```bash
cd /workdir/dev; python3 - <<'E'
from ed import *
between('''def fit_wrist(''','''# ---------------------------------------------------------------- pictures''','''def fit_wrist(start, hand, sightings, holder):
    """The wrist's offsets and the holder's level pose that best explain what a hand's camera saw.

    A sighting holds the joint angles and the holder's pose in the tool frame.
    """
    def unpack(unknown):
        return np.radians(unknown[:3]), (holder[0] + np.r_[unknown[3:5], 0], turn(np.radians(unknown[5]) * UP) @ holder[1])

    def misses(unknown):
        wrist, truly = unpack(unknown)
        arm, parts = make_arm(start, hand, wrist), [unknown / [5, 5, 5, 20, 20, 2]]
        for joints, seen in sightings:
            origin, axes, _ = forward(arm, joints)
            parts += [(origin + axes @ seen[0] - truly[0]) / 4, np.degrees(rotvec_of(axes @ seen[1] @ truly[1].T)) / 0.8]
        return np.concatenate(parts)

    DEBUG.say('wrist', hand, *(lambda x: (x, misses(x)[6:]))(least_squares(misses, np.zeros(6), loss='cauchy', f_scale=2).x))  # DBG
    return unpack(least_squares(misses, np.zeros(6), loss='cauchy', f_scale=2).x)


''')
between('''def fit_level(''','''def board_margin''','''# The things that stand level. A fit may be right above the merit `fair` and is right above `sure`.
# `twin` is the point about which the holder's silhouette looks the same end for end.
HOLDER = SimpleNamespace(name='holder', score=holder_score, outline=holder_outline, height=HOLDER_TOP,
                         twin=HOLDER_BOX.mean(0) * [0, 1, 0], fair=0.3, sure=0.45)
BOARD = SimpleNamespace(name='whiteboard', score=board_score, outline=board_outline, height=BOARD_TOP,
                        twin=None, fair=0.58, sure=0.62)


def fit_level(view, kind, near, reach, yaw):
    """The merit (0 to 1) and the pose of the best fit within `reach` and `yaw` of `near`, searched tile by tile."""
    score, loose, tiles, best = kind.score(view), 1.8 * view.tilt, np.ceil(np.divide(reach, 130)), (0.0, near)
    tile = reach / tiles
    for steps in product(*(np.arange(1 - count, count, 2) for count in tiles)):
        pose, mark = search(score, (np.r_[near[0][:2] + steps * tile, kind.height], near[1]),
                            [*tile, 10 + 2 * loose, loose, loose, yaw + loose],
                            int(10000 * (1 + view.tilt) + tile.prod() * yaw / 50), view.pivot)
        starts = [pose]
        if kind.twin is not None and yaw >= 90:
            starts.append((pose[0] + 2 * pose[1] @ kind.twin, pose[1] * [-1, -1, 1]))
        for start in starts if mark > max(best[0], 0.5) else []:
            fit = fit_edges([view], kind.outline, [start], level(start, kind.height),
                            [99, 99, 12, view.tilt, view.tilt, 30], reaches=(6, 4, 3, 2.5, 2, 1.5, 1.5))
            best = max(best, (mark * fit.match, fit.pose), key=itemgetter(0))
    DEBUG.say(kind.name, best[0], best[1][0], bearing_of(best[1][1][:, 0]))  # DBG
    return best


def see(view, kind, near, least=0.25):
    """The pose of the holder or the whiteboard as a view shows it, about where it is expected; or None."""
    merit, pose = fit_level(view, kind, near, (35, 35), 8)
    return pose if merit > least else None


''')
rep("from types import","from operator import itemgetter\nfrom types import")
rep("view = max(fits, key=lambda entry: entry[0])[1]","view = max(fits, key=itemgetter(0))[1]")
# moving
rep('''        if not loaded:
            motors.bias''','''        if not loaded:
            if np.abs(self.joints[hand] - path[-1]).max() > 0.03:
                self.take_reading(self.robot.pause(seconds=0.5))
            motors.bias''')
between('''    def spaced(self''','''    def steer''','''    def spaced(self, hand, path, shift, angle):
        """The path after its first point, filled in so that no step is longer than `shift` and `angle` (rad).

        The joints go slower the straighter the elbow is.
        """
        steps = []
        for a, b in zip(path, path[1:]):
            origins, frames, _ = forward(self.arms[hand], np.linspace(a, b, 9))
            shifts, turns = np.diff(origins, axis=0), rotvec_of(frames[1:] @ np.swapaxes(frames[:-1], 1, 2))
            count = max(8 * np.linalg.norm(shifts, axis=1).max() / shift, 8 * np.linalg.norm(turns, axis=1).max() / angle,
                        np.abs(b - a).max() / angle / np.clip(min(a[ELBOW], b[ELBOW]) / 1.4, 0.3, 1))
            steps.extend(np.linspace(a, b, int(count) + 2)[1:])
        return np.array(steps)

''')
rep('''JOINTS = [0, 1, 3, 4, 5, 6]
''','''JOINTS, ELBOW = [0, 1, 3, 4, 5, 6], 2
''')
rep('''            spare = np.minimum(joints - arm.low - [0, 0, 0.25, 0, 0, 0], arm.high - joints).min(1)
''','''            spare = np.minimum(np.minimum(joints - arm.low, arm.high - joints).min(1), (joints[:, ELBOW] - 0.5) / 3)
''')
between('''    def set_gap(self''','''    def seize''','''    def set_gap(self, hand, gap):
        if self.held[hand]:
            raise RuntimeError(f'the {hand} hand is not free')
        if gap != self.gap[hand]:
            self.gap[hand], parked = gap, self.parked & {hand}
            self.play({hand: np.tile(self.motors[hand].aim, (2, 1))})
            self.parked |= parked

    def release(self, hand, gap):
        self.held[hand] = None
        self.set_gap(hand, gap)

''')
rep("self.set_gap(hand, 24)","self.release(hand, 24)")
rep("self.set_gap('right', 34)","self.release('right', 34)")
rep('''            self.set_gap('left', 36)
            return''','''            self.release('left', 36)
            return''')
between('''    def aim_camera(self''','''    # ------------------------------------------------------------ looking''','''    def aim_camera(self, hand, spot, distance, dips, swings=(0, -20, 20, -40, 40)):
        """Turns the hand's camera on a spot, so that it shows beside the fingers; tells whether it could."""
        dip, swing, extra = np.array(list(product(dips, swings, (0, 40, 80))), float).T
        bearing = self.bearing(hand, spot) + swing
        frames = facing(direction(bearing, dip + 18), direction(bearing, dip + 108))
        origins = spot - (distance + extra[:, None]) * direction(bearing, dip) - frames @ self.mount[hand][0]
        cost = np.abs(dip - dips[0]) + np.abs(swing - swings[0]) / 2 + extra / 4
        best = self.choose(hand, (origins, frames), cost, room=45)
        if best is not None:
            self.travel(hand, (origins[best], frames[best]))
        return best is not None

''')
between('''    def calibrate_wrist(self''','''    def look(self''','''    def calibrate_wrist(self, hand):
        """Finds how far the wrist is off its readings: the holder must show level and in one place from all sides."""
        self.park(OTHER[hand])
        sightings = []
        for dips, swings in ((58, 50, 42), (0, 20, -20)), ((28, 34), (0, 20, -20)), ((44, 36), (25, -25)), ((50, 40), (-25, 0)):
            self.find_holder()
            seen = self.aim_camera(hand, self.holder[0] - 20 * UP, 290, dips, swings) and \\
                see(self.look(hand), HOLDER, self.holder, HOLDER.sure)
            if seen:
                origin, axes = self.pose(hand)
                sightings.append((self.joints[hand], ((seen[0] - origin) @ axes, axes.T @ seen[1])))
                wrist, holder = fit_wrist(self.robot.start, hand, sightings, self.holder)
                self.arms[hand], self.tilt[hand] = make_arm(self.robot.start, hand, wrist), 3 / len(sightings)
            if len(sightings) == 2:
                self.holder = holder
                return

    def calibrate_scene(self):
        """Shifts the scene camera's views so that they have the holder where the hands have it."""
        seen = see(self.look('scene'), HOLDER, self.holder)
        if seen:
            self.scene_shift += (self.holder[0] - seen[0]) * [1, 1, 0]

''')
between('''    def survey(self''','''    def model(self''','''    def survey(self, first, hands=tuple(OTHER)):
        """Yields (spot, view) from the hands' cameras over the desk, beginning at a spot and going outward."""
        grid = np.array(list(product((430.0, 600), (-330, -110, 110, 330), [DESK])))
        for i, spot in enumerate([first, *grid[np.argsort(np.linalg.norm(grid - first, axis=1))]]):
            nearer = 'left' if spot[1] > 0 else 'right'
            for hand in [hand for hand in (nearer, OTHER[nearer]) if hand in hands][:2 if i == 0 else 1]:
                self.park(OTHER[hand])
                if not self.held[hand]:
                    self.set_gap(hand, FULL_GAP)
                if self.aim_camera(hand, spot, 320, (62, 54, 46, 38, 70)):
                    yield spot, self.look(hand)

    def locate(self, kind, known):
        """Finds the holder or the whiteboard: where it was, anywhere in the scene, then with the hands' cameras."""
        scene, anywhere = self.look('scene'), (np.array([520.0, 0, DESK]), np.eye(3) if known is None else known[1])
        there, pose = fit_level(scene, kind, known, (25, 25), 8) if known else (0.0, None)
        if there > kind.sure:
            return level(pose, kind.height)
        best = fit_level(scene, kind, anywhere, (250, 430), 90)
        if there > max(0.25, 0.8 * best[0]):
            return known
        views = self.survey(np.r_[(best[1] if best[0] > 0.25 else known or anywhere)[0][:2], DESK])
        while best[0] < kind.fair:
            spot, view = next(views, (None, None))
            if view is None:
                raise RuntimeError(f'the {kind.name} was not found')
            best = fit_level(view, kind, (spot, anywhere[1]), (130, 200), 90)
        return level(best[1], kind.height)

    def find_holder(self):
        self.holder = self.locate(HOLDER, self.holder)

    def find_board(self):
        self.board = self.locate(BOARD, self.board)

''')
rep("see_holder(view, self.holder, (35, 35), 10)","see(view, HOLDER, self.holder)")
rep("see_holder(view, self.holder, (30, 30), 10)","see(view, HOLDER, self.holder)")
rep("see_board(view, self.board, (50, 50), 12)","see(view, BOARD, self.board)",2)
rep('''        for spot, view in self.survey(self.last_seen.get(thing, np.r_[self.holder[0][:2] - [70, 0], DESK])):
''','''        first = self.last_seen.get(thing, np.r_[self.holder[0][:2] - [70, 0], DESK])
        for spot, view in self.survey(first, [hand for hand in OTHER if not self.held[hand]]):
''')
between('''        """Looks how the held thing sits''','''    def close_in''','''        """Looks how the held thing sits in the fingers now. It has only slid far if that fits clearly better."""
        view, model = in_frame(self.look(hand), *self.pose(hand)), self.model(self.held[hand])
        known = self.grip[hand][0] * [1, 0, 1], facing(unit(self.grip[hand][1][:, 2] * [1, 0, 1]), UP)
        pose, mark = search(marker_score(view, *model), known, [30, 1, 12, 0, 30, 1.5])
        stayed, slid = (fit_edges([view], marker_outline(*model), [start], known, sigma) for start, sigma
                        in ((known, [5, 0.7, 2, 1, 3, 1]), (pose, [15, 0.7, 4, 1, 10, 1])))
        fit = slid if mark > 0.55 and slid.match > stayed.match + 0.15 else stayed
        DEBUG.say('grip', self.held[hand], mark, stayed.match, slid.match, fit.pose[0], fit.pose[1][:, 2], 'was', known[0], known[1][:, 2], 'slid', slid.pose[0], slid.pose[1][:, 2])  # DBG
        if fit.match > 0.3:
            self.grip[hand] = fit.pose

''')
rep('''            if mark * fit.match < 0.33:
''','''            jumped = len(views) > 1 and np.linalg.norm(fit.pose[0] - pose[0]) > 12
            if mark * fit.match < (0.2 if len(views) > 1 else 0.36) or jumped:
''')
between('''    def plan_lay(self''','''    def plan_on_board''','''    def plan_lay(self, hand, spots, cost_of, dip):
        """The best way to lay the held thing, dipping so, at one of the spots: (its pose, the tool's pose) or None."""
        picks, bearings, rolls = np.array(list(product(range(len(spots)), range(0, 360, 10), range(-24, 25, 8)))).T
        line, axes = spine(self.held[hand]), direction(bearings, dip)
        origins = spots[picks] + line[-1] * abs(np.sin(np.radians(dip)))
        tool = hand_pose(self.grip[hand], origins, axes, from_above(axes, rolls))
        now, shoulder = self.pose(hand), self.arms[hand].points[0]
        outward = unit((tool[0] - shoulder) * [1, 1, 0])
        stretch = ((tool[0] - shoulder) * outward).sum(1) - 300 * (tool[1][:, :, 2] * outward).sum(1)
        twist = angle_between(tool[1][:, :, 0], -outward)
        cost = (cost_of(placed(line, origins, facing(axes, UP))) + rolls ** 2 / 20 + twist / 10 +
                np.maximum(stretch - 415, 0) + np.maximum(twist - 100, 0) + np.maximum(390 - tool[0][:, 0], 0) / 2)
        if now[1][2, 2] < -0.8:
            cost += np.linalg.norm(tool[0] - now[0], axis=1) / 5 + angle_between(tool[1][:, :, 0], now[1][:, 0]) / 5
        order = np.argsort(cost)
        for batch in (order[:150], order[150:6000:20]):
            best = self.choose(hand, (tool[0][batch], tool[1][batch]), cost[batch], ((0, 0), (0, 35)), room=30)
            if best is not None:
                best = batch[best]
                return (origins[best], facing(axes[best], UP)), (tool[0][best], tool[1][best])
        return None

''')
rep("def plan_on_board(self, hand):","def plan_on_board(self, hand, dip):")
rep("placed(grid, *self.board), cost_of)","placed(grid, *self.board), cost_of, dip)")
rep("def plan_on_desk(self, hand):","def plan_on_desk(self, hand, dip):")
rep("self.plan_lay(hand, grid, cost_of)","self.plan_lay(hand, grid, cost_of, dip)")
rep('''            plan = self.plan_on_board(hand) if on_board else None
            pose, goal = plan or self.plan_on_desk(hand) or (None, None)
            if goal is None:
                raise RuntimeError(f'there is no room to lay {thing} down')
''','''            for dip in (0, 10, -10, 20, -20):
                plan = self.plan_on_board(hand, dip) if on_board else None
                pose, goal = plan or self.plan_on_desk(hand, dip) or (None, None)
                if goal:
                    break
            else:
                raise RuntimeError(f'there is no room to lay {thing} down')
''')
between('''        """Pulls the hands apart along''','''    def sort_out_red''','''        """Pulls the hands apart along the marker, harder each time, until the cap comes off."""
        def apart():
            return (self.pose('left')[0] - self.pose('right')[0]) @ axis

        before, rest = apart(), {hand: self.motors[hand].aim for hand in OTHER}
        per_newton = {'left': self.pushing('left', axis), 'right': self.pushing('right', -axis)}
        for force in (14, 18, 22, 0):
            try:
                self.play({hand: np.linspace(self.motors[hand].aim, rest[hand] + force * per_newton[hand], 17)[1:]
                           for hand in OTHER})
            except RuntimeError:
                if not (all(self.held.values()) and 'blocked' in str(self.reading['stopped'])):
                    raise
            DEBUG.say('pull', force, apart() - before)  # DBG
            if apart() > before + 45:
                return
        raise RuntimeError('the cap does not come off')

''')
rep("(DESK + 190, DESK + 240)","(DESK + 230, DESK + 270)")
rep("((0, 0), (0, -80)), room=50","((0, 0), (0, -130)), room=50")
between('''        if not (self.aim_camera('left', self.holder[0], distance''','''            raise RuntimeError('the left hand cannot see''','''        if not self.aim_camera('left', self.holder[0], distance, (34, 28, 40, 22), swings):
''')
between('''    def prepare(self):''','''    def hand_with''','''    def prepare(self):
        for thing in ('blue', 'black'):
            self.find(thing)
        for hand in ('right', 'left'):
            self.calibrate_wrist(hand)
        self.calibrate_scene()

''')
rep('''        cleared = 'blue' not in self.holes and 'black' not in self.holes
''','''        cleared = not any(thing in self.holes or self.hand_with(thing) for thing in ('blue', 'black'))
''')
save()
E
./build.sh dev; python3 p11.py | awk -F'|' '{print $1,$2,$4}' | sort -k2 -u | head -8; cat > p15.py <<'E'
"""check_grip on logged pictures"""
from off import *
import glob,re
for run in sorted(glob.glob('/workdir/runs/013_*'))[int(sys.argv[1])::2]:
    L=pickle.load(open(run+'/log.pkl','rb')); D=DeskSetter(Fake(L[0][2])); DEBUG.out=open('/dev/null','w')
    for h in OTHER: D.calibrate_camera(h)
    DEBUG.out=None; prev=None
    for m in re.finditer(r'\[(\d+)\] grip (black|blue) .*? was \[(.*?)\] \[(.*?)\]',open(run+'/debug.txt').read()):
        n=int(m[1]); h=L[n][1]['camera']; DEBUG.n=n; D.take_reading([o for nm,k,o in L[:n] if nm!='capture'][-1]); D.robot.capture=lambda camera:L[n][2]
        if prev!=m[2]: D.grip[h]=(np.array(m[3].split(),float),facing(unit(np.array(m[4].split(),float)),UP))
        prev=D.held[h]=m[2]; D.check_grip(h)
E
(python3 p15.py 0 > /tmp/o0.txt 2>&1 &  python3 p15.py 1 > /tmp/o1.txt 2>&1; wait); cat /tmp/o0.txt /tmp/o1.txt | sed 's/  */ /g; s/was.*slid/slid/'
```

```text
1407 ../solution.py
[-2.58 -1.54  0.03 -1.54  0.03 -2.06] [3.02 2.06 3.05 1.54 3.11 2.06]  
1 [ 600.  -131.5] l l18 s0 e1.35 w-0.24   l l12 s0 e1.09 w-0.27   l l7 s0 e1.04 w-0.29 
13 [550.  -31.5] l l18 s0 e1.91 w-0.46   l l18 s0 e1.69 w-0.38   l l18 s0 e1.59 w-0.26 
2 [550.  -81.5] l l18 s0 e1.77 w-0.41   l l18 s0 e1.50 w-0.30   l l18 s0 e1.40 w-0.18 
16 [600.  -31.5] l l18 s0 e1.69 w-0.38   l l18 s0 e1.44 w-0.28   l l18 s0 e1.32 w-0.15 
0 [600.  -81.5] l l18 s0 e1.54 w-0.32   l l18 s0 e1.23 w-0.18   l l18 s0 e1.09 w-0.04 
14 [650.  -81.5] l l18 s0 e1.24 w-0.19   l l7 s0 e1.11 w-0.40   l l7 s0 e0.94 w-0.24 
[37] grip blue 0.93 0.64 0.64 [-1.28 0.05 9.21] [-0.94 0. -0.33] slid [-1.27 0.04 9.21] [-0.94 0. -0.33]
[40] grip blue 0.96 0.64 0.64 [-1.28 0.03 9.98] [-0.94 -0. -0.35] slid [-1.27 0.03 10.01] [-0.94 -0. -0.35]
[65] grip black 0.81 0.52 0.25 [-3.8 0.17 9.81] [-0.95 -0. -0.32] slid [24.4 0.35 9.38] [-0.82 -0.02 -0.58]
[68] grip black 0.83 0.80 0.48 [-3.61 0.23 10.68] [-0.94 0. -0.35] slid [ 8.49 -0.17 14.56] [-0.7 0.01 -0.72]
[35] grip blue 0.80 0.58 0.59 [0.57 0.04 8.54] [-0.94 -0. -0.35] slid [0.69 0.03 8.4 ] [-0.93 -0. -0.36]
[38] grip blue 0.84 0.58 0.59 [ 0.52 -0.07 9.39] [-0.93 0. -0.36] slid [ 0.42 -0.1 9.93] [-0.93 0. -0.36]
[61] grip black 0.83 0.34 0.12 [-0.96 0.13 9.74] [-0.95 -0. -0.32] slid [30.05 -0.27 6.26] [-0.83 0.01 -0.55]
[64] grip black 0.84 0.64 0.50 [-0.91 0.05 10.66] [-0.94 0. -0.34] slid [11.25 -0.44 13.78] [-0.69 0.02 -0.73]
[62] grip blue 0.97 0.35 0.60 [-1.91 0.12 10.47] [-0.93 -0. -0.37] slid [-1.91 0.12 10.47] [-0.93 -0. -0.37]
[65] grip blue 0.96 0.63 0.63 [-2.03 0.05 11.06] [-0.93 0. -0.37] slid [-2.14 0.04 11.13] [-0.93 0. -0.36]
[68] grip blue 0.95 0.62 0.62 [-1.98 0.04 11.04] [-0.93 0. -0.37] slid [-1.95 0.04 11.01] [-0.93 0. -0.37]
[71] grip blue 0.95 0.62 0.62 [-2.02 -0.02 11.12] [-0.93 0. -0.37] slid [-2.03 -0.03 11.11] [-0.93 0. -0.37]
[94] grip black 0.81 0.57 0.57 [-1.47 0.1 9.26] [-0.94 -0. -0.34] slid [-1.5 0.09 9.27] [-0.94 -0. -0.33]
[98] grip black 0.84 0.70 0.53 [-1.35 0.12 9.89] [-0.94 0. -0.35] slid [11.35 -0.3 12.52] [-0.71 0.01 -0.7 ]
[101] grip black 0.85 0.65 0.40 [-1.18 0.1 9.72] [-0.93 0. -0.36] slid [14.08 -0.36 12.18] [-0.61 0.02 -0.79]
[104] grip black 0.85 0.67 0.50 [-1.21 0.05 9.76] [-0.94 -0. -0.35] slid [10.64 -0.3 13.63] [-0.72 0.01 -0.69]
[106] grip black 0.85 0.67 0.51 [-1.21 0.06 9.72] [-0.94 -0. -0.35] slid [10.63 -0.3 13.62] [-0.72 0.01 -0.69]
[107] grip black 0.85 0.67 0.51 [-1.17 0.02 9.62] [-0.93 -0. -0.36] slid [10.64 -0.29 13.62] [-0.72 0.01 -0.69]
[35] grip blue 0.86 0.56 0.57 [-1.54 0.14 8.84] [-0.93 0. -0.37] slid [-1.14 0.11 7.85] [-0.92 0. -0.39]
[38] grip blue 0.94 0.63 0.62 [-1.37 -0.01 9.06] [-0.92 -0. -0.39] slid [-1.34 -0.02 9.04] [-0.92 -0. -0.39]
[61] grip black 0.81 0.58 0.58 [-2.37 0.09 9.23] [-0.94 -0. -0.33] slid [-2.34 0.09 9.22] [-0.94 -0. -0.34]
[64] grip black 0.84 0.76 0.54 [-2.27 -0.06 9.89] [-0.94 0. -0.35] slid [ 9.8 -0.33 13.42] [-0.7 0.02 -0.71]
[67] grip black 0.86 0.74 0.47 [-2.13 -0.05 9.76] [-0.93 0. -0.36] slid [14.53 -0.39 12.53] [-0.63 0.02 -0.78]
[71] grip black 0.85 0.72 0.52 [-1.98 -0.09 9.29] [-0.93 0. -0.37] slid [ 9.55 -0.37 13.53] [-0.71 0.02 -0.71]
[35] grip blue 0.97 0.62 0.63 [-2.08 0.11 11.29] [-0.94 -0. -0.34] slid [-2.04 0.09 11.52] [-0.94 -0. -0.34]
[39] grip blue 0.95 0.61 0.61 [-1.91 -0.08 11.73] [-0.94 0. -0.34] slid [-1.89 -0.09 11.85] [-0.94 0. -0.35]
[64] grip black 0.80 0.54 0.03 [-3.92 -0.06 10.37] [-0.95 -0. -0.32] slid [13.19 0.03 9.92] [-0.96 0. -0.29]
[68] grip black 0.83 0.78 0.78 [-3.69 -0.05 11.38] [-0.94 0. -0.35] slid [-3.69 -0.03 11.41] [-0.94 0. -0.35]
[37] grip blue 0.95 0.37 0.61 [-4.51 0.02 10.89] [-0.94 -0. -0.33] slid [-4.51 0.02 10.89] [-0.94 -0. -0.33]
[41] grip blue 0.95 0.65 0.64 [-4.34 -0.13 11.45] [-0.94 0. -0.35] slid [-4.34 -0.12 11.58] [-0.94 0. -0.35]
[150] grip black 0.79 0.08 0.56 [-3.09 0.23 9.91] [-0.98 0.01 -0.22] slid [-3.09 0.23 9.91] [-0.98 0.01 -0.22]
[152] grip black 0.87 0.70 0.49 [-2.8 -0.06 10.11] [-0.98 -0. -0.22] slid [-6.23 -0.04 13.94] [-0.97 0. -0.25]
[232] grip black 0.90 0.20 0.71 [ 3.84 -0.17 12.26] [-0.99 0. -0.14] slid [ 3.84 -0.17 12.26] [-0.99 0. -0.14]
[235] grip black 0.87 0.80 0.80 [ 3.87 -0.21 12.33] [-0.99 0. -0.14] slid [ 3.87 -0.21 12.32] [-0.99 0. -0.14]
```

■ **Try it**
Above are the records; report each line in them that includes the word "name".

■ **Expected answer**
HOLDER = SimpleNamespace(name='holder', score=holder_score, outline=holder_outline, height=HOLDER_TOP,
BOARD = SimpleNamespace(name='whiteboard', score=board_score, outline=board_outline, height=BOARD_TOP,
    DEBUG.say(kind.name, best[0], best[1][0], bearing_of(best[1][1][:, 0]))  # DBG
                raise RuntimeError(f'the {kind.name} was not found')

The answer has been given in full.